Анализ накоплений метаболитов показал, что пиримидиновый модуль в клетках S. melliferum содержит следующие максимумы УМФ и ЦМФ, в клетках A. laidlawii -уридин и цитидин, а в клетках М. gallisepticum отсутствуют максимумы. Фермент уридинкиназа катализирует реакции фосфорилирования цитидина и уридина с образованием мононуклеотидов и ответственен за образование УМФ и ЦМФ. За накопление УМФ и ЦМФ может отвечать также фермент уридилаткиназа (РугН), синтезирующий УДФ и ЦДФ из монофосфатов. Данные указывают на повышающий активность фермента характер влияния аминокислотных замен в уридинкиназе или снижающий активность характер влияния аминокислотных замен в уридилаткиназе S. melliferum. Мы обнаружили (отностительно Т. thermophilus) мутации A16G в сайтах связывания субстрата в ферменте Q7NB32MYCGA бактерии М. gallisepticum и Y159F в ферменте G9Y068SPIME бактерии S. melliferum (см. Приложение 2). Мы обнаружили (отноститеьлно В. subtilis) мутации в сайтах связывания субстрата уридилаткиназы: для A. laidlawii - N137S в ферменте A9NHC4ACHLI и для S. melliferum - N137Q замену в ферменте G9XZS5SPIME. Так как мутации обнаружены и в ферменте, ответственном за расход УМФ, и в синтезирующем УМФ ферменте, сложно точно определить характер влияния этих мутаций в S. melliferum.

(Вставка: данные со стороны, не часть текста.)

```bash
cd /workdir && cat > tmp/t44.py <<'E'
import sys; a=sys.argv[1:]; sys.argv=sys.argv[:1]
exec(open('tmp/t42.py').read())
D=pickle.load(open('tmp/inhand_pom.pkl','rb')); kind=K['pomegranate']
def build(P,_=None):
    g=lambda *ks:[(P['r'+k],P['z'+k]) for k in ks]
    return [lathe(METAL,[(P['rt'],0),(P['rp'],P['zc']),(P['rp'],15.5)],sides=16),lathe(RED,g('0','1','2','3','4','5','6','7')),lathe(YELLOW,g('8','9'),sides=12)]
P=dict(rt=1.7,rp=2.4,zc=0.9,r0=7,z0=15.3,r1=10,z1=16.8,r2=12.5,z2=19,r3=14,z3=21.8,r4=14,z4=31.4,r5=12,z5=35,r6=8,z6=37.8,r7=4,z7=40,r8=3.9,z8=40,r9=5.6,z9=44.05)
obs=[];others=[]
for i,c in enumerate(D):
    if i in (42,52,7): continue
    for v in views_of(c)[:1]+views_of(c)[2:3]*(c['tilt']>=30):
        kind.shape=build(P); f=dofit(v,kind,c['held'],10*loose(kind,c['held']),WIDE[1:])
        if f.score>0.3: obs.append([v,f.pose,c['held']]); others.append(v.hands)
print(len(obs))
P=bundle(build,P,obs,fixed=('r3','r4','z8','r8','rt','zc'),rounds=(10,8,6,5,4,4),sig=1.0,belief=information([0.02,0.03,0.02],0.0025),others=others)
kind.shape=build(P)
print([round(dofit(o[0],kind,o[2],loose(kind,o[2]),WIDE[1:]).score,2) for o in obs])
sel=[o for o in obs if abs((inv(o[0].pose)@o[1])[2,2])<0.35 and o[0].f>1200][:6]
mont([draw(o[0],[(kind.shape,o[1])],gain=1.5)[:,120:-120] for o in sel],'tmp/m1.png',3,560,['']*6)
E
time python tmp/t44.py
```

Мы определили накопление рибозо-5-фосфата в клетках A. laidlawii и множество замен в сайте связывания АТФ рибозо-фосфат-пирофосфокиназы во всех трех видах относительно структуры PrsA Е. colt R107A в Q7NAR0MYCGA, S108G в Q7NAR0MYCGA и G9XZ29SPIME; а также две замены в петле связывания фосфорибозил-пирофосфата M222I и L218M фермента A9NE81ACHLI (см. Приложение 2). Мутации PrsA, по-видимому, снижают связываемость с субстратами и активность протекания реакции в клетках М. gallisepticum и S. melliferum, а мутации в сайте связывания PrsA с фосфо-рибозил-пирофосфатом в A. laidlawii не влияют на активность. В сайте связывания субстрата транскетолазы G9Y039SPIME в клетках S. melliferum мы идентифицировали мутацию S384A (по отношению к последовательности Е. coli), однако трудно судить о ее характере, так как данных о накоплении метаболитов в этих клетках не имеется. Мы обнаружили мутации (отноститеьлно В. subtilis) в сайтах связывания с субстратом тими дин киназы (Tdk): в ферменте A9NEC0ACHLI A. laidlawii - V89A, С148Т, C183S, и Н186А и в ферменте G9XYA3SPIME S. melliferum- Н186С (см. Приложение 2). Тимидин накапливается только в клетках A. laidlawii, поэтому можно предположить снижение активности тимидин киназы A9NEC0ACHLI из-за многочисленных замен.